Шрифт:
— Ну, а это мы ещё посмотрим.
— Что посмотрим?
— Соглашусь ли я стать твоей конторой.
— Согласишься, — пообещал Денис. — Да ещё как согласишься. За милую душу. Вот тебе зарплата — за три месяца вперёд.
И Денис отсчитал тысячу долларов. Протянул Маше. Она не сразу, но деньги взяла. Пересчитала их. Сказала:
— Это что же — триста тридцать долларов в месяц? В пересчёте на рубли — девять девятьсот?
— Ну, да. А что — мало?
— За такие-то деньги… Найми свою Дарью. Пусть она нянчит твоих кроликов.
— Вот те на! Сдурела девка.
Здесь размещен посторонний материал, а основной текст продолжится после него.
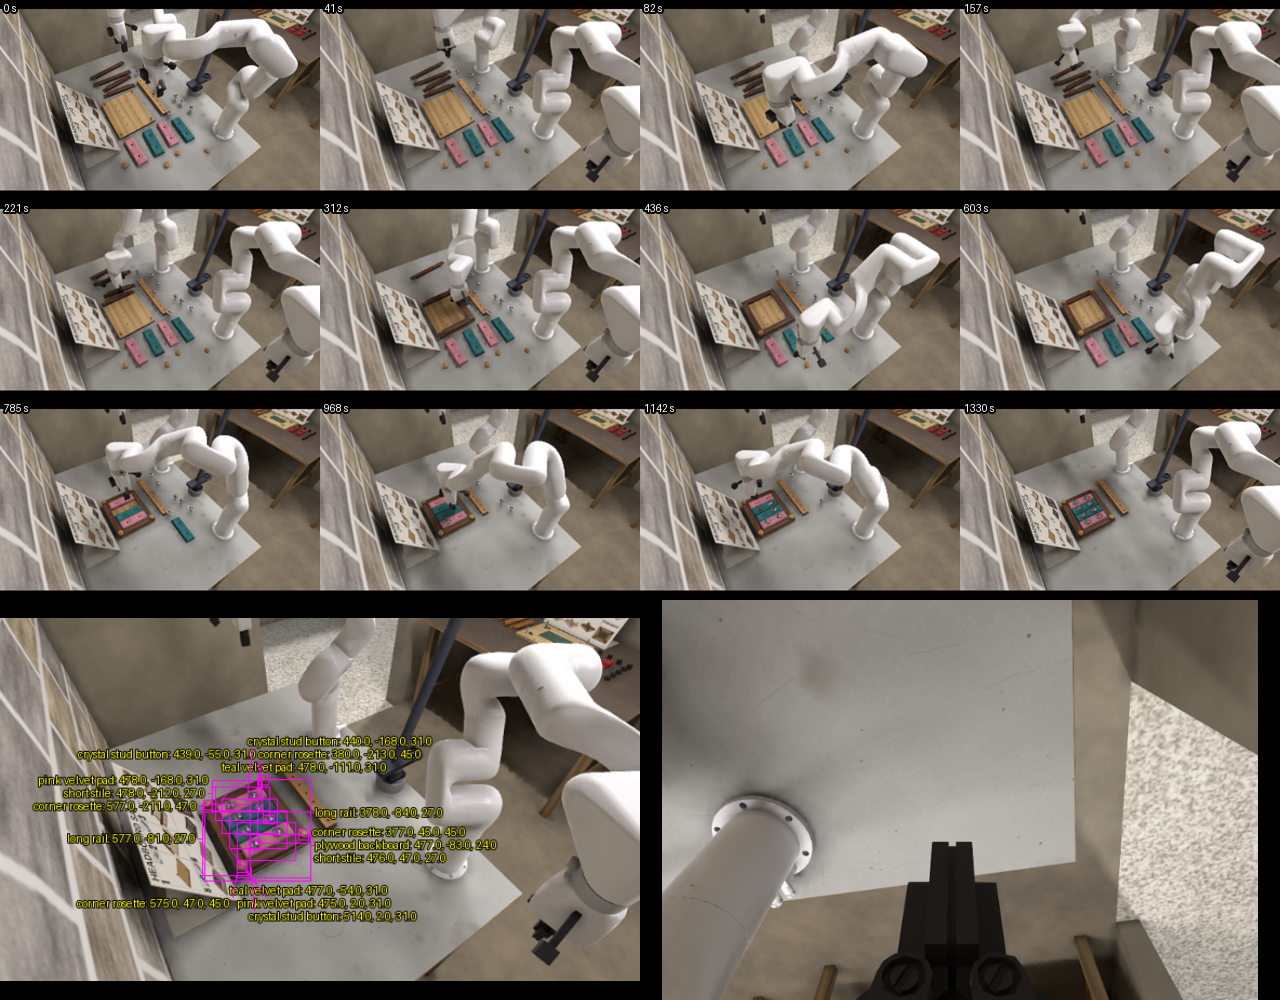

Ей даёшь такие деньги, да ещё автомобиль в придачу, а она нос воротит.
Маша подвинула от себя зелёные.
— Пятьсот долларов! И ни копейки меньше!
Денис ошалело таращил глаза. Но потом решительно вынул кошелёк, отсчитал полторы тысячи.
— На! И приступай к работе.
И, затем, покачивая головой:
— Ну, Мария! Ну, девка! Тебе палец в рот не клади.
Оглядел её с ног до головы, подивился её стати и взрослости. Красивая головка с большими синими глазами ладно сидела на длинной шее. И ноги у неё были красивые и длинные.
— Дивлюсь я тебе: как-то вдруг выросла, похорошела. Боюсь, как бы я не влюбился в тебя.
— А что тогда будет, если влюбишься?
— А то и будет: женитьба, свадьба, новая семья.
— Не бойся, покамест этого не предвидится.
— А почему ты так думаешь?
— А потому что пока-то я никого не люблю. Тебя — тоже.
— Хе! Не любит. Да такие парни, как я, в овраге за моей фермой не валяются.
— Парень ты хороший — то правда, но и хорошего парня полюбить надо, а я пока никого не люблю. И говорить об этом я больше не желаю. Давай теперь о деле…
Поднялись на второй этаж в кабинет Дениса, забрали компьютер и понесли его к Марии в хату.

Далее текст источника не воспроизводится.